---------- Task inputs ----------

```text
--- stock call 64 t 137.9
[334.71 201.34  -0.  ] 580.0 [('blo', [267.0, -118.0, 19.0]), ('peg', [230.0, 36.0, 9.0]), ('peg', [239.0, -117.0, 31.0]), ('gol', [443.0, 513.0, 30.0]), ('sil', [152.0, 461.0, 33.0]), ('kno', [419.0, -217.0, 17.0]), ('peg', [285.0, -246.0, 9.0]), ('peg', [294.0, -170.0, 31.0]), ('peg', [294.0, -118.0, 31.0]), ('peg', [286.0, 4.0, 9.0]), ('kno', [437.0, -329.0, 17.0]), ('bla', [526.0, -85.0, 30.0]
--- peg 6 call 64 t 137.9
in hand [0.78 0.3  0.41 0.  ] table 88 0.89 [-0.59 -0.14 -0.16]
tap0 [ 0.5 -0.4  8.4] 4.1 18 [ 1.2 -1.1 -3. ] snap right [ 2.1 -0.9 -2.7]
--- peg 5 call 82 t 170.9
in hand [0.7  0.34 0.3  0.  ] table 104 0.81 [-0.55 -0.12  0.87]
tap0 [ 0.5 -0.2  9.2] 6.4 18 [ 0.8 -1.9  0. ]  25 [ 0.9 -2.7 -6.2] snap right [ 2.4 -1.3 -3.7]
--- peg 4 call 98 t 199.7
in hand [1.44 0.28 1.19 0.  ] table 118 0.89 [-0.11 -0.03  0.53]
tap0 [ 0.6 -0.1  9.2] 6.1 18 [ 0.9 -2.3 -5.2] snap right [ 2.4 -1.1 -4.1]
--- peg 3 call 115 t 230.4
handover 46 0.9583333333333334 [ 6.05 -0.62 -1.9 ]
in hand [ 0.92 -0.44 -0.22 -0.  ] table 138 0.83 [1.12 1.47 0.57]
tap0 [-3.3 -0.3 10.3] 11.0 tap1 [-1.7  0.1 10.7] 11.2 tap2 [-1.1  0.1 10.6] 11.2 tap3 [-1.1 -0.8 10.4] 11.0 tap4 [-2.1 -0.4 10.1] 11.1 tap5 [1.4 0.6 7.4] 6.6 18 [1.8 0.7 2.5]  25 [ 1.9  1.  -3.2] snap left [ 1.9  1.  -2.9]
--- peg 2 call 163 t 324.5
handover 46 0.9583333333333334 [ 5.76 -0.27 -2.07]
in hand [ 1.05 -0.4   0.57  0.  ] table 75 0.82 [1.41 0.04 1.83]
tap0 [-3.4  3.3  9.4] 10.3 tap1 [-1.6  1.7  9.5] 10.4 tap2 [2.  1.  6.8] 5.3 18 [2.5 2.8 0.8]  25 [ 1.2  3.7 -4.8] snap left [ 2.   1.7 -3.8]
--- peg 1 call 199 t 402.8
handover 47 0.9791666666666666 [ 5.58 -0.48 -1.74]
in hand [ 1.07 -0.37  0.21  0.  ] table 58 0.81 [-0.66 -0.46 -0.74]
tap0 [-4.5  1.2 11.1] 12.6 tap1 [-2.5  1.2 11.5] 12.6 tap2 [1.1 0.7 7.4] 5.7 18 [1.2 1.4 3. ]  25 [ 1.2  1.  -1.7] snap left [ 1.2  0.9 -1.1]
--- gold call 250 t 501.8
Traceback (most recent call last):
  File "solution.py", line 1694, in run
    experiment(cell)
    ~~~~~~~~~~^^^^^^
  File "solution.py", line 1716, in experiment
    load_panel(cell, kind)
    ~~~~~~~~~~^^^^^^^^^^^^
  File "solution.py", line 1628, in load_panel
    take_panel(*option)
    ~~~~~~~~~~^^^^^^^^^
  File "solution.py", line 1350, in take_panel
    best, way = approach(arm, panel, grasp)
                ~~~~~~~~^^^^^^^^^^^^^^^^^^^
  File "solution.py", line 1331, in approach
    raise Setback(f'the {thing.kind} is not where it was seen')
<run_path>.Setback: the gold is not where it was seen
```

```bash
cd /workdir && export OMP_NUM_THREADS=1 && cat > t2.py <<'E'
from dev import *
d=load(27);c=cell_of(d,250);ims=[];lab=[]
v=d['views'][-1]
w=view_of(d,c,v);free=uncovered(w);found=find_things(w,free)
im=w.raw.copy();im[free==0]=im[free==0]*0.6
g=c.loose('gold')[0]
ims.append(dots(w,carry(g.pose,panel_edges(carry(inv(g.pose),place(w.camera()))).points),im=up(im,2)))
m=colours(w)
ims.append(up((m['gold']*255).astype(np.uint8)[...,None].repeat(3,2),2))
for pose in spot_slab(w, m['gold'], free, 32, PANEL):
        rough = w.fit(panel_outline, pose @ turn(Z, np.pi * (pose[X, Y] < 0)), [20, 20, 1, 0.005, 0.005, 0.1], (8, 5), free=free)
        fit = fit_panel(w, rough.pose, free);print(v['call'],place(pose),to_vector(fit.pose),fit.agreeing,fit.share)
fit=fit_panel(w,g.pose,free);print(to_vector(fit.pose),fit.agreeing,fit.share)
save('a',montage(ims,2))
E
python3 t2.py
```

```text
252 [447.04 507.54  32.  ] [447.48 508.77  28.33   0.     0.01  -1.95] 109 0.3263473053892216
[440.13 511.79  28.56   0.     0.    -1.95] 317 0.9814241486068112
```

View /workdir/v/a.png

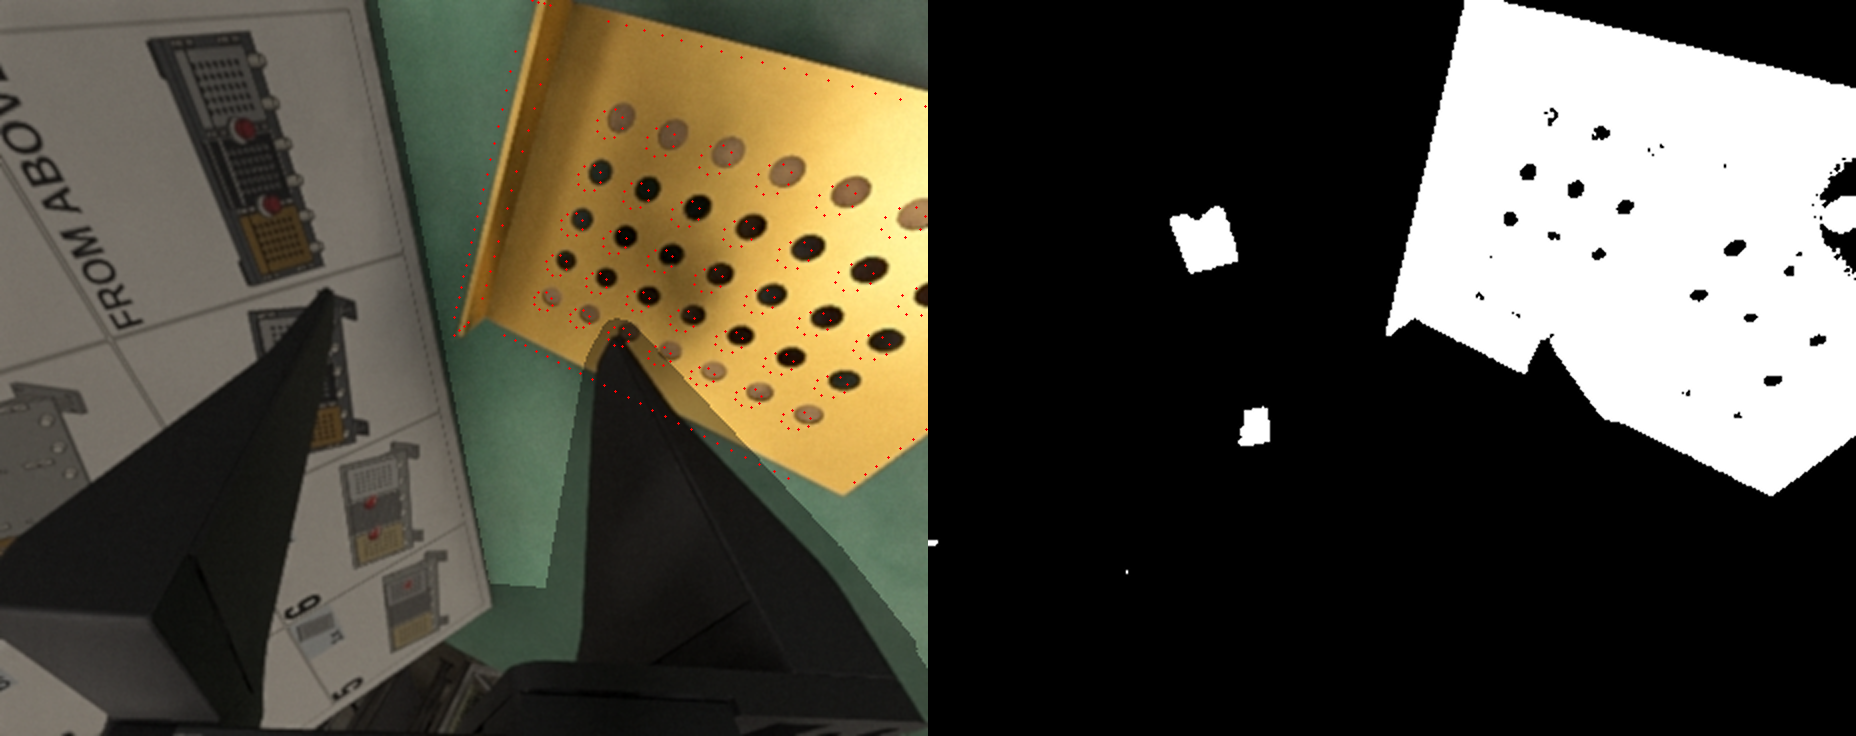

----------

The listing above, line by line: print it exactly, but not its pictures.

```text
--- stock call 64 t 137.9
[334.71 201.34  -0.  ] 580.0 [('blo', [267.0, -118.0, 19.0]), ('peg', [230.0, 36.0, 9.0]), ('peg', [239.0, -117.0, 31.0]), ('gol', [443.0, 513.0, 30.0]), ('sil', [152.0, 461.0, 33.0]), ('kno', [419.0, -217.0, 17.0]), ('peg', [285.0, -246.0, 9.0]), ('peg', [294.0, -170.0, 31.0]), ('peg', [294.0, -118.0, 31.0]), ('peg', [286.0, 4.0, 9.0]), ('kno', [437.0, -329.0, 17.0]), ('bla', [526.0, -85.0, 30.0]
--- peg 6 call 64 t 137.9
in hand [0.78 0.3  0.41 0.  ] table 88 0.89 [-0.59 -0.14 -0.16]
tap0 [ 0.5 -0.4  8.4] 4.1 18 [ 1.2 -1.1 -3. ] snap right [ 2.1 -0.9 -2.7]
--- peg 5 call 82 t 170.9
in hand [0.7  0.34 0.3  0.  ] table 104 0.81 [-0.55 -0.12  0.87]
tap0 [ 0.5 -0.2  9.2] 6.4 18 [ 0.8 -1.9  0. ]  25 [ 0.9 -2.7 -6.2] snap right [ 2.4 -1.3 -3.7]
--- peg 4 call 98 t 199.7
in hand [1.44 0.28 1.19 0.  ] table 118 0.89 [-0.11 -0.03  0.53]
tap0 [ 0.6 -0.1  9.2] 6.1 18 [ 0.9 -2.3 -5.2] snap right [ 2.4 -1.1 -4.1]
--- peg 3 call 115 t 230.4
handover 46 0.9583333333333334 [ 6.05 -0.62 -1.9 ]
in hand [ 0.92 -0.44 -0.22 -0.  ] table 138 0.83 [1.12 1.47 0.57]
tap0 [-3.3 -0.3 10.3] 11.0 tap1 [-1.7  0.1 10.7] 11.2 tap2 [-1.1  0.1 10.6] 11.2 tap3 [-1.1 -0.8 10.4] 11.0 tap4 [-2.1 -0.4 10.1] 11.1 tap5 [1.4 0.6 7.4] 6.6 18 [1.8 0.7 2.5]  25 [ 1.9  1.  -3.2] snap left [ 1.9  1.  -2.9]
--- peg 2 call 163 t 324.5
handover 46 0.9583333333333334 [ 5.76 -0.27 -2.07]
in hand [ 1.05 -0.4   0.57  0.  ] table 75 0.82 [1.41 0.04 1.83]
tap0 [-3.4  3.3  9.4] 10.3 tap1 [-1.6  1.7  9.5] 10.4 tap2 [2.  1.  6.8] 5.3 18 [2.5 2.8 0.8]  25 [ 1.2  3.7 -4.8] snap left [ 2.   1.7 -3.8]
--- peg 1 call 199 t 402.8
handover 47 0.9791666666666666 [ 5.58 -0.48 -1.74]
in hand [ 1.07 -0.37  0.21  0.  ] table 58 0.81 [-0.66 -0.46 -0.74]
tap0 [-4.5  1.2 11.1] 12.6 tap1 [-2.5  1.2 11.5] 12.6 tap2 [1.1 0.7 7.4] 5.7 18 [1.2 1.4 3. ]  25 [ 1.2  1.  -1.7] snap left [ 1.2  0.9 -1.1]
--- gold call 250 t 501.8
Traceback (most recent call last):
  File "solution.py", line 1694, in run
    experiment(cell)
    ~~~~~~~~~~^^^^^^
  File "solution.py", line 1716, in experiment
    load_panel(cell, kind)
    ~~~~~~~~~~^^^^^^^^^^^^
  File "solution.py", line 1628, in load_panel
    take_panel(*option)
    ~~~~~~~~~~^^^^^^^^^
  File "solution.py", line 1350, in take_panel
    best, way = approach(arm, panel, grasp)
                ~~~~~~~~^^^^^^^^^^^^^^^^^^^
  File "solution.py", line 1331, in approach
    raise Setback(f'the {thing.kind} is not where it was seen')
<run_path>.Setback: the gold is not where it was seen
```

```bash
cd /workdir && export OMP_NUM_THREADS=1 && cat > t2.py <<'E'
from dev import *
d=load(27);c=cell_of(d,250);ims=[];lab=[]
v=d['views'][-1]
w=view_of(d,c,v);free=uncovered(w);found=find_things(w,free)
im=w.raw.copy();im[free==0]=im[free==0]*0.6
g=c.loose('gold')[0]
ims.append(dots(w,carry(g.pose,panel_edges(carry(inv(g.pose),place(w.camera()))).points),im=up(im,2)))
m=colours(w)
ims.append(up((m['gold']*255).astype(np.uint8)[...,None].repeat(3,2),2))
for pose in spot_slab(w, m['gold'], free, 32, PANEL):
        rough = w.fit(panel_outline, pose @ turn(Z, np.pi * (pose[X, Y] < 0)), [20, 20, 1, 0.005, 0.005, 0.1], (8, 5), free=free)
        fit = fit_panel(w, rough.pose, free);print(v['call'],place(pose),to_vector(fit.pose),fit.agreeing,fit.share)
fit=fit_panel(w,g.pose,free);print(to_vector(fit.pose),fit.agreeing,fit.share)
save('a',montage(ims,2))
E
python3 t2.py
```

```text
252 [447.04 507.54  32.  ] [447.48 508.77  28.33   0.     0.01  -1.95] 109 0.3263473053892216
[440.13 511.79  28.56   0.     0.    -1.95] 317 0.9814241486068112
```

View /workdir/v/a.png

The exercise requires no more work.